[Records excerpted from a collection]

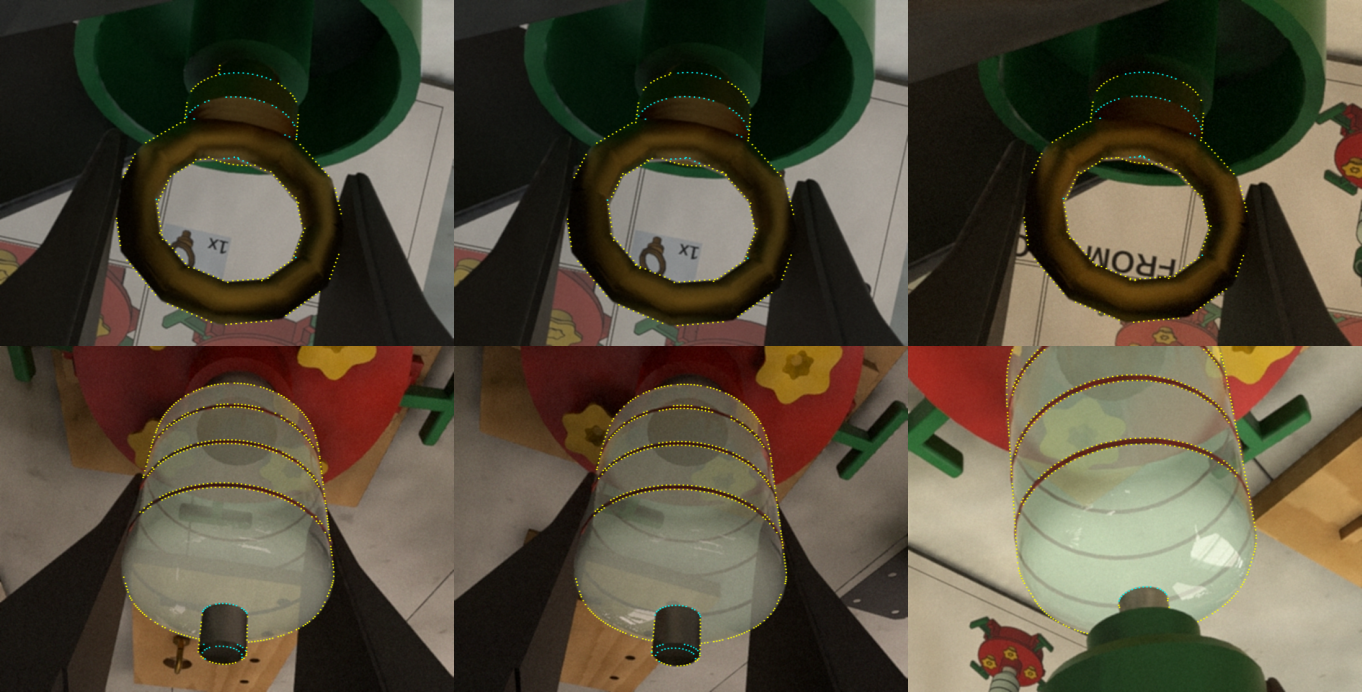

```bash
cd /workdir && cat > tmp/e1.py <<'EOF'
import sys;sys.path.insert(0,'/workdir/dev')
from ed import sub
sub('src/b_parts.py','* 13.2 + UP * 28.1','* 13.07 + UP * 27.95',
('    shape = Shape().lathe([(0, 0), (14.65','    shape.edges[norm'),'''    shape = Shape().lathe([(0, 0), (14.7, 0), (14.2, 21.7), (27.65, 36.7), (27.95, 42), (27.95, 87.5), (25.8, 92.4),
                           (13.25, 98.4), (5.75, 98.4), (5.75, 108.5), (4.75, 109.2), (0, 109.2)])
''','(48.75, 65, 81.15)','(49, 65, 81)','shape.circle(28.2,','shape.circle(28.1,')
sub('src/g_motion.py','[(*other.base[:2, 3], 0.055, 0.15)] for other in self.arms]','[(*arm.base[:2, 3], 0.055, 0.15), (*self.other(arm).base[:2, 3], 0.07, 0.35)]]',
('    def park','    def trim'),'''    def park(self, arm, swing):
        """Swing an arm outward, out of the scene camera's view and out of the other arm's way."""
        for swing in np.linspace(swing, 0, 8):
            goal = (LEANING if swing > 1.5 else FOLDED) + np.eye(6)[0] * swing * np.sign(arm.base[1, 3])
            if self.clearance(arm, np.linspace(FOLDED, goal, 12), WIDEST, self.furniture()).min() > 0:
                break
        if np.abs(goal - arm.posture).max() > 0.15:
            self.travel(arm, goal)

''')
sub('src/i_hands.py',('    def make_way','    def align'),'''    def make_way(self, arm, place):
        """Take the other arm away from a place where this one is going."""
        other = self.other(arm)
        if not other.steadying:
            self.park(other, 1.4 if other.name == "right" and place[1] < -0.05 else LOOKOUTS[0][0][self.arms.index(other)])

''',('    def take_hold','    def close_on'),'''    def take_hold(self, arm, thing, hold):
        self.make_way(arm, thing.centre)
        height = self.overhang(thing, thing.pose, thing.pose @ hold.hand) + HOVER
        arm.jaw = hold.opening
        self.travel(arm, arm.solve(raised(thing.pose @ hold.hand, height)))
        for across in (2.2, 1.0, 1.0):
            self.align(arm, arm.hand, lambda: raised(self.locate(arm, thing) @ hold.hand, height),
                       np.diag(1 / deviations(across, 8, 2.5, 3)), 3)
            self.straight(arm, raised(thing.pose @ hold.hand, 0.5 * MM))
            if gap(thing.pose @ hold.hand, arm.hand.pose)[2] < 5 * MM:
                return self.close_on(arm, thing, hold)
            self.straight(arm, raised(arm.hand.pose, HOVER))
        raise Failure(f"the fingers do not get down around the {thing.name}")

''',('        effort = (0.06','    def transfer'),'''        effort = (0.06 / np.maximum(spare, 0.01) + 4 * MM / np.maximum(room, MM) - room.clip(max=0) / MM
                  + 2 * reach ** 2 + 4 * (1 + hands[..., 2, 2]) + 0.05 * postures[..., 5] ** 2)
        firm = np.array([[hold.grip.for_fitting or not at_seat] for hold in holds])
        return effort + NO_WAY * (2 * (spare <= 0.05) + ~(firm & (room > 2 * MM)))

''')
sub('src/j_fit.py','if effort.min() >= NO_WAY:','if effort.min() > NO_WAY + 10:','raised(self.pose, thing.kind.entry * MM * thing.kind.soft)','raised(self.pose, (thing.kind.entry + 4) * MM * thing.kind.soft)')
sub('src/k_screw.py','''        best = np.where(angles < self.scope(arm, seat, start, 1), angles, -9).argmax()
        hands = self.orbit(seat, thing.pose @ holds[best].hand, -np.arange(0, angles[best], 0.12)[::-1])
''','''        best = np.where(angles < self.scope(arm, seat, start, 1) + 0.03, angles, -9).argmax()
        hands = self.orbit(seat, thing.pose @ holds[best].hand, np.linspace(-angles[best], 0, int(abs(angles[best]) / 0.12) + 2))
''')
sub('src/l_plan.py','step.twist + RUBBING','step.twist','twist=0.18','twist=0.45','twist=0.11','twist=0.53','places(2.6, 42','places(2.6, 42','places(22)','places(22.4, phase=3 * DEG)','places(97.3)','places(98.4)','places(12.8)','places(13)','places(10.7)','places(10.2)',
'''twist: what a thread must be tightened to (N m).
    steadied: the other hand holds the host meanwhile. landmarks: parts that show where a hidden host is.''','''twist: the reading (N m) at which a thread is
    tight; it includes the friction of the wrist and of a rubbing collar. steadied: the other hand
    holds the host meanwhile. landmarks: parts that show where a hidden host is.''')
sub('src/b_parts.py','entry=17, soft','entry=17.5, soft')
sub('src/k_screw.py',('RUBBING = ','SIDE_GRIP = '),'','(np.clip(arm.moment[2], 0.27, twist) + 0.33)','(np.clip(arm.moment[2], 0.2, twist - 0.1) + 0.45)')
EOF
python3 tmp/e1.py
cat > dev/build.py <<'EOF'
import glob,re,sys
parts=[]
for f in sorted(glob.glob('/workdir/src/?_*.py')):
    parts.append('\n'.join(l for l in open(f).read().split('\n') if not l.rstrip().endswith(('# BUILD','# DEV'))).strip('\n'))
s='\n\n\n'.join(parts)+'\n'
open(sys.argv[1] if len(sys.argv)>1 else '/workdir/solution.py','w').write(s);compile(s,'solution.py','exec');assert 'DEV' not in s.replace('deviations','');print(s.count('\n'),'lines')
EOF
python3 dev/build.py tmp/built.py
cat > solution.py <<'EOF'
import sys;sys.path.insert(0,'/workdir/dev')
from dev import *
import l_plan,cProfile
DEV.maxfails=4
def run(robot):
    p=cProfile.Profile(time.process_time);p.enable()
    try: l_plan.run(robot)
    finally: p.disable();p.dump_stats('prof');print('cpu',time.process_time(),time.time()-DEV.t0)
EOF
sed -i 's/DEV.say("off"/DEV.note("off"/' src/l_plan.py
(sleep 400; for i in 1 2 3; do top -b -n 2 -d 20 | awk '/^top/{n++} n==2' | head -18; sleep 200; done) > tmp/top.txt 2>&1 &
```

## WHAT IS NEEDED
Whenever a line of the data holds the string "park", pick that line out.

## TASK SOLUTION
('    def park','    def trim'),'''    def park(self, arm, swing):
            self.park(other, 1.4 if other.name == "right" and place[1] < -0.05 else LOOKOUTS[0][0][self.arms.index(other)])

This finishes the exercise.